Tras ganar las elecciones, en 1996, lógico era que aterrizase en La Moncloa el núcleo duro de FAES. El propio Cortés, Carlos Aragonés, Alfredo Timermans, Gabriel Elorriaga, Baudilio Tomé, Pilar del Castillo... ¿Y cuál era su credo? Cristiano, liberal y patriótico español. Con un liberalismo radical en economía y una auténtica obsesión por las privatizaciones y, ante la vida, una actitud muy conservadora y un aroma a Opus que se materializaba en la pura satisfacción por el trabajo. Llegaron a tener tanta influencia que consiguieron desbancar a Francisco Álvarez Cascos, último reducto fraguista, como secretario general del Partido Popular... Y les aseguro que no era fácil arrinconar a un hombre de esta entidad, a quien, además, apuntalaba el grueso de la formación política.

Una vez en La Moncloa, Aznar guardó a FAES en un cajón. Ya no necesitaba comprar ideas ni conocer gente. Tenía al Estado.

A su lado, como una sombra alargada, Carlos Aragonés. Hombre culto y refinado; el único que se quedaba a cenar con los Aznar en Palacio sin ser anunciado. Todos los presidentes necesitan a alguien así, de una fidelidad garantizada, listo y sin ambición por ascender en el escalafón. Es el «fontanero» mayor, así que su influencia es máxima y amplísima la gama de asuntos bajo su jurisdicción.

De misa dominical, su vertiente religiosa facilitaba sus relaciones con Ana Botella, que apreciaba especialmente su amistad. De carácter reservado y discreto, a su delgadez natural le ayudaba su escaso interés por los placeres de la mesa, mientras que su carácter, más bien solitario, le llevaba a evitar la ostentación en el ámbito profesional que, sin duda, tenía, prescindiendo prácticamente de cualquier signo externo, aparte del coche oficial que le trasladaba desde su domicilio a La Moncloa cada día. Aunque no era de los primeros que llegaban, sí era de los que más tarde abandonaban el despacho a diario. Era «la tranquilidad» del presidente.

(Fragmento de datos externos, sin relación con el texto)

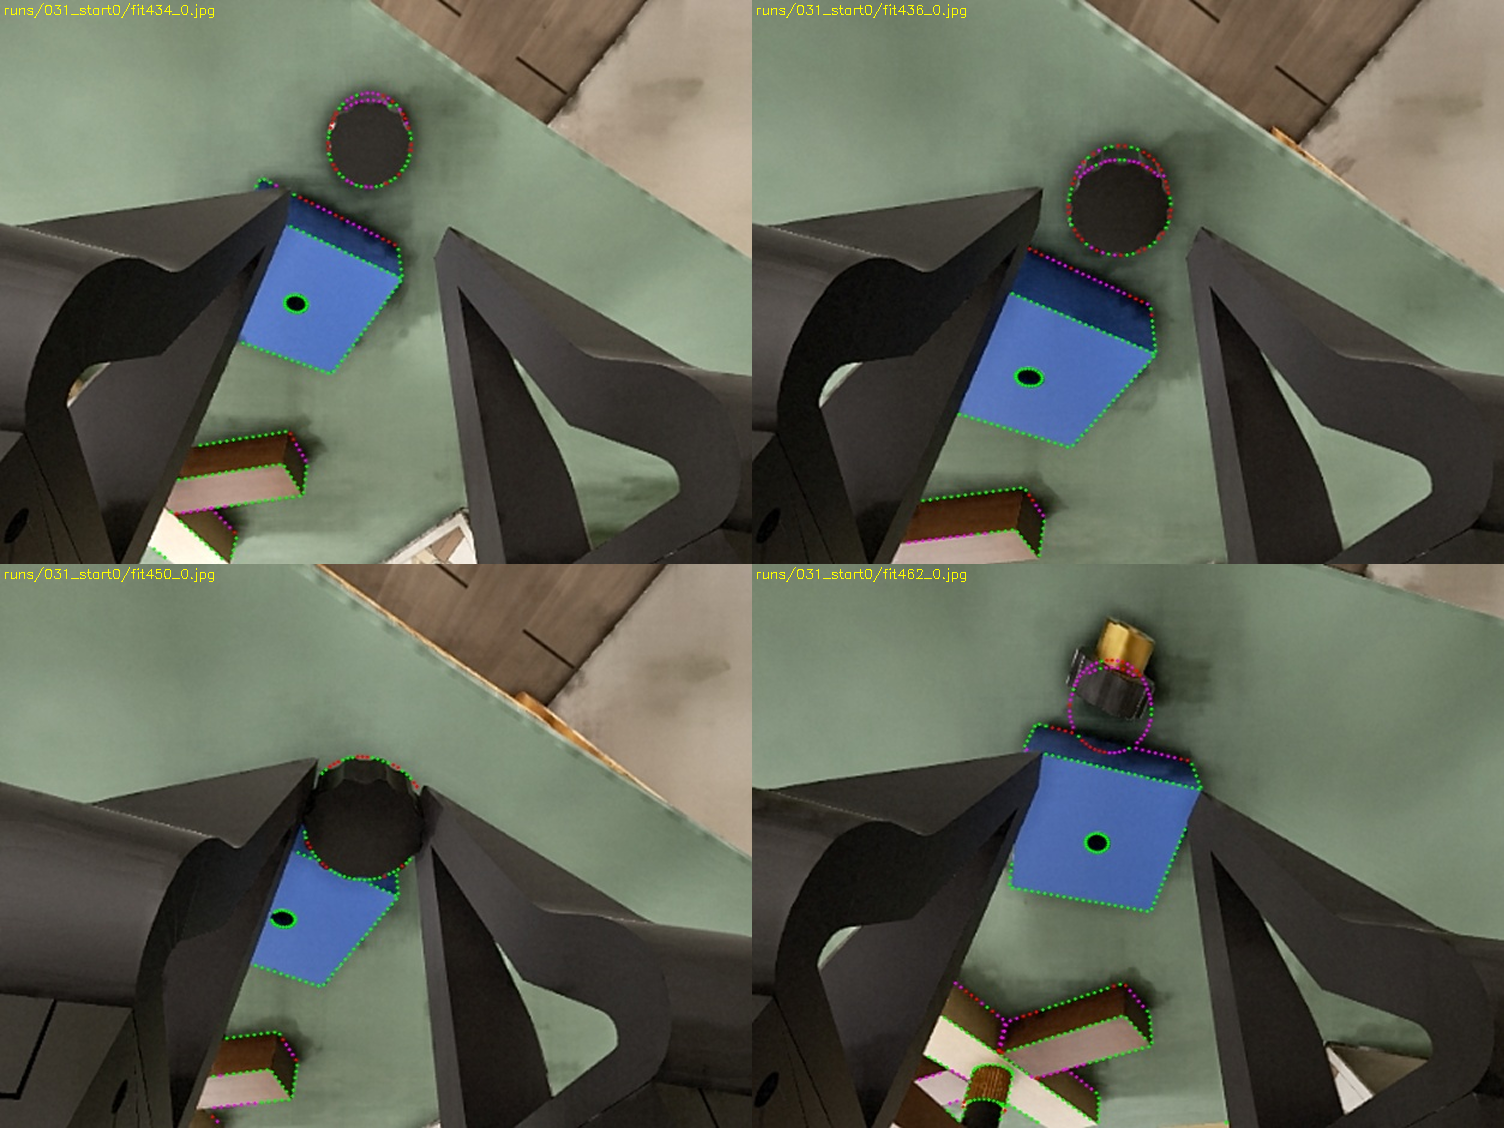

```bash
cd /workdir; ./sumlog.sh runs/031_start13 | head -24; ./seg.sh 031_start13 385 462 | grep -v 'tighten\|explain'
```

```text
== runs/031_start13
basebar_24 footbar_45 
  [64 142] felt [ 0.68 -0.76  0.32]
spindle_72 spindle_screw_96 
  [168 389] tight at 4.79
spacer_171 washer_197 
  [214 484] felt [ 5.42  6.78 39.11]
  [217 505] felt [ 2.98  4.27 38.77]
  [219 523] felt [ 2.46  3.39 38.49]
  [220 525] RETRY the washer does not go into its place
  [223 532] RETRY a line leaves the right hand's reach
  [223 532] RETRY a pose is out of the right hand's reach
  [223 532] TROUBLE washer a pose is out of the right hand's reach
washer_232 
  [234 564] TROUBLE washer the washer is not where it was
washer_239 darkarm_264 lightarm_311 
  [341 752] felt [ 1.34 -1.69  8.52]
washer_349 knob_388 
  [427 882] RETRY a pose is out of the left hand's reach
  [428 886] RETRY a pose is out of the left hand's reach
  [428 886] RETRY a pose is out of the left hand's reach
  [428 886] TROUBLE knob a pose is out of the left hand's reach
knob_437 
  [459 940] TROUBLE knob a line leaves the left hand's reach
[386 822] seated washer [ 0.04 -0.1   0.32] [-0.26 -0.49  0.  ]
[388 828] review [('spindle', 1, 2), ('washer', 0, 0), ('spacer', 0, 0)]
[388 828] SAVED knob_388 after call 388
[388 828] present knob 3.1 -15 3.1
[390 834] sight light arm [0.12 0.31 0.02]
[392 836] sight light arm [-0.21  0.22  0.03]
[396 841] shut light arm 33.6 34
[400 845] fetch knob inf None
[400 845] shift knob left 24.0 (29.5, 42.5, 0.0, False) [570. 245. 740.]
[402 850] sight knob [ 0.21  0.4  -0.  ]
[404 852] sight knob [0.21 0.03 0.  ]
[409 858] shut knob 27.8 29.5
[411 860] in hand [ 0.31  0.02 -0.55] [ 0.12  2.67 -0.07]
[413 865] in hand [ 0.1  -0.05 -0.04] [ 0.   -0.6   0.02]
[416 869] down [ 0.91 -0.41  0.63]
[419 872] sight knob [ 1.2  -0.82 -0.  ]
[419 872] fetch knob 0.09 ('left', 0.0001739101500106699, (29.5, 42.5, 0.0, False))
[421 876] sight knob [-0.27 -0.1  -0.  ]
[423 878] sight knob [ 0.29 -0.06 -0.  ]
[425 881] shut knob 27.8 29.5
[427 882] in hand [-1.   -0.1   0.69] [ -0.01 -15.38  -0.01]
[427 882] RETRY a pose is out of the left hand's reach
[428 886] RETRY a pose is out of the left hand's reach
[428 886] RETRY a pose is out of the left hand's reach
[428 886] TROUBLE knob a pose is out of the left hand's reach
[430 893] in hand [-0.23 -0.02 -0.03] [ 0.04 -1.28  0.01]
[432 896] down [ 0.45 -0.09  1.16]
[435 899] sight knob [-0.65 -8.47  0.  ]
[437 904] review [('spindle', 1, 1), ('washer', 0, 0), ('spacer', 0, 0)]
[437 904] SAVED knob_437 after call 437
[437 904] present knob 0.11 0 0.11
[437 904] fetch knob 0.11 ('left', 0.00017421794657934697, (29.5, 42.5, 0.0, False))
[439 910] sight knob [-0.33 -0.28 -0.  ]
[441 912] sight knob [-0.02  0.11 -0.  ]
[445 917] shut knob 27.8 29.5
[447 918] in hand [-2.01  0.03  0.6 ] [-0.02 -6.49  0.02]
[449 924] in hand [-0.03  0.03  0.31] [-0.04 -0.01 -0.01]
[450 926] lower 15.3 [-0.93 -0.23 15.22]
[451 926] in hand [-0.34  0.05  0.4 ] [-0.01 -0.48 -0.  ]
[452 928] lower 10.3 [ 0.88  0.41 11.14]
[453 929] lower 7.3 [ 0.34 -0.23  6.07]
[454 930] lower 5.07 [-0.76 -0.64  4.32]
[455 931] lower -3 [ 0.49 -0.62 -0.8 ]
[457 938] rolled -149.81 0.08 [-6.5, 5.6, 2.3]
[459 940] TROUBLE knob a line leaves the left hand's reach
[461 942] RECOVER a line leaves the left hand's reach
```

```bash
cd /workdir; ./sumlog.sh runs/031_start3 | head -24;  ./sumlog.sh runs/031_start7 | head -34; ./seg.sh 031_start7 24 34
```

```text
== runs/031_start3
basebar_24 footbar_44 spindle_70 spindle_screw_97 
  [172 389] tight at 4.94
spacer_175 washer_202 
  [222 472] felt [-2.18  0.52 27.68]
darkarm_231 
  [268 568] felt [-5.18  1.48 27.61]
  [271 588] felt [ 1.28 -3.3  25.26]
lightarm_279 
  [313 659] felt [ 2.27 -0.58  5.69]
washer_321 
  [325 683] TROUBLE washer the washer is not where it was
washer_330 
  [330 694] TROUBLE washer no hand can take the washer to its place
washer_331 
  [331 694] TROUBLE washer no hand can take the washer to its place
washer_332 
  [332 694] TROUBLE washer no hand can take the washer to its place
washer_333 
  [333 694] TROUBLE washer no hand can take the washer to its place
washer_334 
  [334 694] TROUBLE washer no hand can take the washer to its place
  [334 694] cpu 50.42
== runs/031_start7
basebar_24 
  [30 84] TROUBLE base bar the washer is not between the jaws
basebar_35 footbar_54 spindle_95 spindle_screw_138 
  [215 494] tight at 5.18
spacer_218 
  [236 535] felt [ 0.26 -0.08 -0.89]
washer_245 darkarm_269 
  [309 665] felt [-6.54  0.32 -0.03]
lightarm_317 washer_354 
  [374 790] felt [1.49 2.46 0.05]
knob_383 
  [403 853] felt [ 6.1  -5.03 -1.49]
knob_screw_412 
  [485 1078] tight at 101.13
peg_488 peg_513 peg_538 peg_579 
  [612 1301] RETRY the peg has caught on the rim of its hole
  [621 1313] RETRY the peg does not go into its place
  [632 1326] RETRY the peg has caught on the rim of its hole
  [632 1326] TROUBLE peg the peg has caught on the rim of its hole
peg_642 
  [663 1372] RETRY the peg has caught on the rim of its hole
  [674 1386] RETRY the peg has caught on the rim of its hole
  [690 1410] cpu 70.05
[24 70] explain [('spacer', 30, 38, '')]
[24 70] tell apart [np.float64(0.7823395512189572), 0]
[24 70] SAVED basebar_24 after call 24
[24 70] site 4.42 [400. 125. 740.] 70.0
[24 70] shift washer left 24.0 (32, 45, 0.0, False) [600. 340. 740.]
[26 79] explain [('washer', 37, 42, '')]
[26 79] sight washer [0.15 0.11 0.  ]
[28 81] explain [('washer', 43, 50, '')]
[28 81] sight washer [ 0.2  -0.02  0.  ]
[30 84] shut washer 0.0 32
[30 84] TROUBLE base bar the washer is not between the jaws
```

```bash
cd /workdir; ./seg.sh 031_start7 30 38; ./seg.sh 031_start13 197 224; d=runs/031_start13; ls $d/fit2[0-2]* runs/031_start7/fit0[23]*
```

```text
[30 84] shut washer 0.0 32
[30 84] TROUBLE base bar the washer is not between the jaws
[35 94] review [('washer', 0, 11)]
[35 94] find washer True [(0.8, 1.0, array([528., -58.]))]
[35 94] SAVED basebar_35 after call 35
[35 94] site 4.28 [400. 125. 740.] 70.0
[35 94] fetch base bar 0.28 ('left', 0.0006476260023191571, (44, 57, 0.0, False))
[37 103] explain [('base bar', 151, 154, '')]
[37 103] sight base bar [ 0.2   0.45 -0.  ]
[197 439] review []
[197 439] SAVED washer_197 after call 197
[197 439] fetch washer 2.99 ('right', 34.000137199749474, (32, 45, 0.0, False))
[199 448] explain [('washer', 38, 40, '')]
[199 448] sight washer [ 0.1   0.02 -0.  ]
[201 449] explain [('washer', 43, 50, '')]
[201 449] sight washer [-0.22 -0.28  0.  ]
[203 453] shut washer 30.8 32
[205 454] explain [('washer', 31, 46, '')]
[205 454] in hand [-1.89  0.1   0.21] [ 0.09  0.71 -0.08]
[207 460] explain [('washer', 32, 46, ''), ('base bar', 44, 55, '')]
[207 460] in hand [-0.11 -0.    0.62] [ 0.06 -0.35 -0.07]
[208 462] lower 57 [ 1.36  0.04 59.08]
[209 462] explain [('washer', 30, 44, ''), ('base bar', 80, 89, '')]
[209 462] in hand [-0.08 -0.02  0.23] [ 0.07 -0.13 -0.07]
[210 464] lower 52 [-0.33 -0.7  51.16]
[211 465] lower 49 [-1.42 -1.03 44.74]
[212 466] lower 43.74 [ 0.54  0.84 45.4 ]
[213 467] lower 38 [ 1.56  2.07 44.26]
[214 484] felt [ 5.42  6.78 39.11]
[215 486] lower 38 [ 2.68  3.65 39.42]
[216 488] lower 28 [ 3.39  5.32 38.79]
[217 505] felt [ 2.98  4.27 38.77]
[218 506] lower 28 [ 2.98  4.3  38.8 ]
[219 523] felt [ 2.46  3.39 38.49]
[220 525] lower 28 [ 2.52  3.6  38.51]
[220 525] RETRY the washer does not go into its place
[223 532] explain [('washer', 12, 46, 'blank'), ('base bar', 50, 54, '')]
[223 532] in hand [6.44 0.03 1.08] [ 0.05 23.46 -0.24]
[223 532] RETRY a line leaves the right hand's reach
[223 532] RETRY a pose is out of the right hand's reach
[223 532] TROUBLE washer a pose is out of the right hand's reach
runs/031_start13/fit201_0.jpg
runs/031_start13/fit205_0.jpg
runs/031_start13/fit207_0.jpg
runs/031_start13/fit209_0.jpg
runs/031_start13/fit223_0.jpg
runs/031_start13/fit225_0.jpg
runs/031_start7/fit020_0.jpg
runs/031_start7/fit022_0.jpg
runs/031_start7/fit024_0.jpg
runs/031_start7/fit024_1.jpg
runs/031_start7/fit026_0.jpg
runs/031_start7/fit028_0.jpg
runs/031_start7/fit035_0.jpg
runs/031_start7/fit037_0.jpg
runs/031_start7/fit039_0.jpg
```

A Francisco Javier Zarzalejos, secretario general de la Presidencia, vasco de origen, en la cuarentena, pero con aspecto de mayor, se le consideraba el «ideólogo» del presidente en todo lo relacionado con el problema vasco. Además, su experiencia en este terreno se veía reforzada por su conocimiento del proceso de paz en Irlanda del Norte y la tregua del IRA durante los años que vivió en Londres como agregado de información de la embajada de España. Hombre silencioso y discreto hasta el extremo, era de los que siempre pasaba desapercibido a pesar de estar en todos los fregados.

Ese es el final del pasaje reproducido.